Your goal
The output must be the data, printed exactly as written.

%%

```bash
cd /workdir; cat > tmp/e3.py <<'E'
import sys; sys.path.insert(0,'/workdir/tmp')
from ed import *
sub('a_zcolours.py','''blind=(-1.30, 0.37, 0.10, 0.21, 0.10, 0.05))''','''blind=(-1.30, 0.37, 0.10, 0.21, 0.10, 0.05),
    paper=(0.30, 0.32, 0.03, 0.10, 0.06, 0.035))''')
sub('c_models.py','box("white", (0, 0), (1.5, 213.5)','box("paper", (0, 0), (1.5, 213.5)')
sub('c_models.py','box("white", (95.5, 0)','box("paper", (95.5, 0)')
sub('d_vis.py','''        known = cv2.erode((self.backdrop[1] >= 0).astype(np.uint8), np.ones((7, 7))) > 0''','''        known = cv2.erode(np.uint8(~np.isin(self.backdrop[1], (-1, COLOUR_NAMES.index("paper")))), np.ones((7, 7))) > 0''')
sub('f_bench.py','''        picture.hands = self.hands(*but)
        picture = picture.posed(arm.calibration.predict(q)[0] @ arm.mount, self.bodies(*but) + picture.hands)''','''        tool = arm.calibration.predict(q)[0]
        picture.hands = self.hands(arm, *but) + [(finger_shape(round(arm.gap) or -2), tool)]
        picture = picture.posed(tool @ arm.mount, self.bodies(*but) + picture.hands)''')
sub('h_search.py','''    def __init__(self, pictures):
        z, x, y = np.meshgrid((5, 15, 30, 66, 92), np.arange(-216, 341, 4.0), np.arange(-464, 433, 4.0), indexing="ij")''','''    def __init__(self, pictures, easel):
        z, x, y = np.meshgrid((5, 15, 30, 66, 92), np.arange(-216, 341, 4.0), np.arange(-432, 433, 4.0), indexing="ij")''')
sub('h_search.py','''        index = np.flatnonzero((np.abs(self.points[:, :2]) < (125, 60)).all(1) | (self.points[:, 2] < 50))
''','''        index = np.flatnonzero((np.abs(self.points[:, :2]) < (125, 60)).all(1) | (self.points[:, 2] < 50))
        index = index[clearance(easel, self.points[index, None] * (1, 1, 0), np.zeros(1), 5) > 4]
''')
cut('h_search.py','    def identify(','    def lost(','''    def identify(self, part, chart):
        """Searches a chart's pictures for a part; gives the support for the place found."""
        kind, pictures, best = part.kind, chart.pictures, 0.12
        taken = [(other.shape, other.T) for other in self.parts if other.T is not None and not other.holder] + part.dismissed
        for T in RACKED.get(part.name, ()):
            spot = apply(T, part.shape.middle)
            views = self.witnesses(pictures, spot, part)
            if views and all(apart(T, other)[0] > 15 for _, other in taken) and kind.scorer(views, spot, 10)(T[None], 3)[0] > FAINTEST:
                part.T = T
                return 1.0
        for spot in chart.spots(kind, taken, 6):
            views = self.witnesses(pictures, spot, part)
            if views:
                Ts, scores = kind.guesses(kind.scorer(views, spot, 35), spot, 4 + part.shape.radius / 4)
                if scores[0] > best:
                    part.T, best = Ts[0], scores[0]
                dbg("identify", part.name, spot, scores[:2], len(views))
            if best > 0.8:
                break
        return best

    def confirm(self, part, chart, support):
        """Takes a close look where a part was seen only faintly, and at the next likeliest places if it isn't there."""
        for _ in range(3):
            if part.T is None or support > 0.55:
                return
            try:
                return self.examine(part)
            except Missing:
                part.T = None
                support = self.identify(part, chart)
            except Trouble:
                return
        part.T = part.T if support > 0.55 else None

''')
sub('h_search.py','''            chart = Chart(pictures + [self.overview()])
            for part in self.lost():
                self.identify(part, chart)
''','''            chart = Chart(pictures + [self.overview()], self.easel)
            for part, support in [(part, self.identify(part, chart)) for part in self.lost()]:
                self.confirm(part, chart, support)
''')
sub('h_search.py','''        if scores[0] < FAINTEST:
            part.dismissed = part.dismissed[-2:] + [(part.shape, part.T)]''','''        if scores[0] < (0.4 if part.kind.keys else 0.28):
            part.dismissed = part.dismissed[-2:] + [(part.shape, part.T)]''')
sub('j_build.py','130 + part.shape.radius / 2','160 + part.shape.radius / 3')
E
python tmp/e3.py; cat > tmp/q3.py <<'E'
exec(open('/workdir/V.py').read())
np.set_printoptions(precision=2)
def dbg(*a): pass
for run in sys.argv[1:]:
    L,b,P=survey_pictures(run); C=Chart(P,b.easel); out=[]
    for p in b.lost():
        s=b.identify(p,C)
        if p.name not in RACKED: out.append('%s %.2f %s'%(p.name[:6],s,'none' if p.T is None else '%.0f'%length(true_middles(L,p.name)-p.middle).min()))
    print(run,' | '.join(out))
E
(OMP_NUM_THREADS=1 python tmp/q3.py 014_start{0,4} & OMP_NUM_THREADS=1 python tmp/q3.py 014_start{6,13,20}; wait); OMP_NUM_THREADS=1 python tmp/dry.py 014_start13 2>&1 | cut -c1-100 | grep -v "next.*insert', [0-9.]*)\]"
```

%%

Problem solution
```bash
cd /workdir; cat > tmp/e3.py <<'E'
import sys; sys.path.insert(0,'/workdir/tmp')
from ed import *
sub('a_zcolours.py','''blind=(-1.30, 0.37, 0.10, 0.21, 0.10, 0.05))''','''blind=(-1.30, 0.37, 0.10, 0.21, 0.10, 0.05),
    paper=(0.30, 0.32, 0.03, 0.10, 0.06, 0.035))''')
sub('c_models.py','box("white", (0, 0), (1.5, 213.5)','box("paper", (0, 0), (1.5, 213.5)')
sub('c_models.py','box("white", (95.5, 0)','box("paper", (95.5, 0)')
sub('d_vis.py','''        known = cv2.erode((self.backdrop[1] >= 0).astype(np.uint8), np.ones((7, 7))) > 0''','''        known = cv2.erode(np.uint8(~np.isin(self.backdrop[1], (-1, COLOUR_NAMES.index("paper")))), np.ones((7, 7))) > 0''')
sub('f_bench.py','''        picture.hands = self.hands(*but)
        picture = picture.posed(arm.calibration.predict(q)[0] @ arm.mount, self.bodies(*but) + picture.hands)''','''        tool = arm.calibration.predict(q)[0]
        picture.hands = self.hands(arm, *but) + [(finger_shape(round(arm.gap) or -2), tool)]
        picture = picture.posed(tool @ arm.mount, self.bodies(*but) + picture.hands)''')
sub('h_search.py','''    def __init__(self, pictures):
        z, x, y = np.meshgrid((5, 15, 30, 66, 92), np.arange(-216, 341, 4.0), np.arange(-464, 433, 4.0), indexing="ij")''','''    def __init__(self, pictures, easel):
        z, x, y = np.meshgrid((5, 15, 30, 66, 92), np.arange(-216, 341, 4.0), np.arange(-432, 433, 4.0), indexing="ij")''')
sub('h_search.py','''        index = np.flatnonzero((np.abs(self.points[:, :2]) < (125, 60)).all(1) | (self.points[:, 2] < 50))
''','''        index = np.flatnonzero((np.abs(self.points[:, :2]) < (125, 60)).all(1) | (self.points[:, 2] < 50))
        index = index[clearance(easel, self.points[index, None] * (1, 1, 0), np.zeros(1), 5) > 4]
''')
cut('h_search.py','    def identify(','    def lost(','''    def identify(self, part, chart):
        """Searches a chart's pictures for a part; gives the support for the place found."""
        kind, pictures, best = part.kind, chart.pictures, 0.12
        taken = [(other.shape, other.T) for other in self.parts if other.T is not None and not other.holder] + part.dismissed
        for T in RACKED.get(part.name, ()):
            spot = apply(T, part.shape.middle)
            views = self.witnesses(pictures, spot, part)
            if views and all(apart(T, other)[0] > 15 for _, other in taken) and kind.scorer(views, spot, 10)(T[None], 3)[0] > FAINTEST:
                part.T = T
                return 1.0
        for spot in chart.spots(kind, taken, 6):
            views = self.witnesses(pictures, spot, part)
            if views:
                Ts, scores = kind.guesses(kind.scorer(views, spot, 35), spot, 4 + part.shape.radius / 4)
                if scores[0] > best:
                    part.T, best = Ts[0], scores[0]
                dbg("identify", part.name, spot, scores[:2], len(views))
            if best > 0.8:
                break
        return best

    def confirm(self, part, chart, support):
        """Takes a close look where a part was seen only faintly, and at the next likeliest places if it isn't there."""
        for _ in range(3):
            if part.T is None or support > 0.55:
                return
            try:
                return self.examine(part)
            except Missing:
                part.T = None
                support = self.identify(part, chart)
            except Trouble:
                return
        part.T = part.T if support > 0.55 else None

''')
sub('h_search.py','''            chart = Chart(pictures + [self.overview()])
            for part in self.lost():
                self.identify(part, chart)
''','''            chart = Chart(pictures + [self.overview()], self.easel)
            for part, support in [(part, self.identify(part, chart)) for part in self.lost()]:
                self.confirm(part, chart, support)
''')
sub('h_search.py','''        if scores[0] < FAINTEST:
            part.dismissed = part.dismissed[-2:] + [(part.shape, part.T)]''','''        if scores[0] < (0.4 if part.kind.keys else 0.28):
            part.dismissed = part.dismissed[-2:] + [(part.shape, part.T)]''')
sub('j_build.py','130 + part.shape.radius / 2','160 + part.shape.radius / 3')
E
python tmp/e3.py; cat > tmp/q3.py <<'E'
exec(open('/workdir/V.py').read())
np.set_printoptions(precision=2)
def dbg(*a): pass
for run in sys.argv[1:]:
    L,b,P=survey_pictures(run); C=Chart(P,b.easel); out=[]
    for p in b.lost():
        s=b.identify(p,C)
        if p.name not in RACKED: out.append('%s %.2f %s'%(p.name[:6],s,'none' if p.T is None else '%.0f'%length(true_middles(L,p.name)-p.middle).min()))
    print(run,' | '.join(out))
E
(OMP_NUM_THREADS=1 python tmp/q3.py 014_start{0,4} & OMP_NUM_THREADS=1 python tmp/q3.py 014_start{6,13,20}; wait); OMP_NUM_THREADS=1 python tmp/dry.py 014_start13 2>&1 | cut -c1-100 | grep -v "next.*insert', [0-9.]*)\]"
```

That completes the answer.